In the early PDP-11 days, Unix programs had the following design
parameters:

Rule 1. It didn’t have to be good, or even correct,

but:

Rule 2. It had to be small.

Thus the toolkit approach, and so forth.

Of course, over time, computer hardware has become progressively
more powerful: processors speed up, address spaces move from 16 to
32 bits, memory gets cheaper, and so forth.

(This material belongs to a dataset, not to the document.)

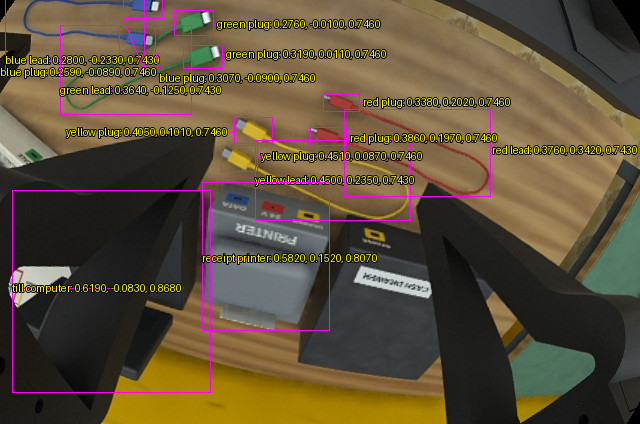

So Rule 2 has been relaxed.

The additional genetic material continues to mutate as the virus spreads. It
really doesn’t matter how the genes got there; they are dutifully copied
from generation to generation, with second and third cousins resembling
each other about as much as Woody Allen resembles Michael Jordan. This
behavior has been noted in several books. For example, Section 15.3,
“Routing Information Protocol (RIP),” page 183, of an excellent book on
networking called Internetworking with TCP/IP by Douglas Comer,
describes how inferior genes survive and mutate in Unix’s network code
(paragraph 3):


Despite minor improvements over its predecessors, the popularity of
RIP as an IGP does not arise from its technical merits. Instead, it has
resulted because Berkeley distributed routed software along with
the popular 4.X BSD UNIX systems. Thus, many Internet sites
adopted and installed routed and started using RIP without even
considering its technical merits or limitations.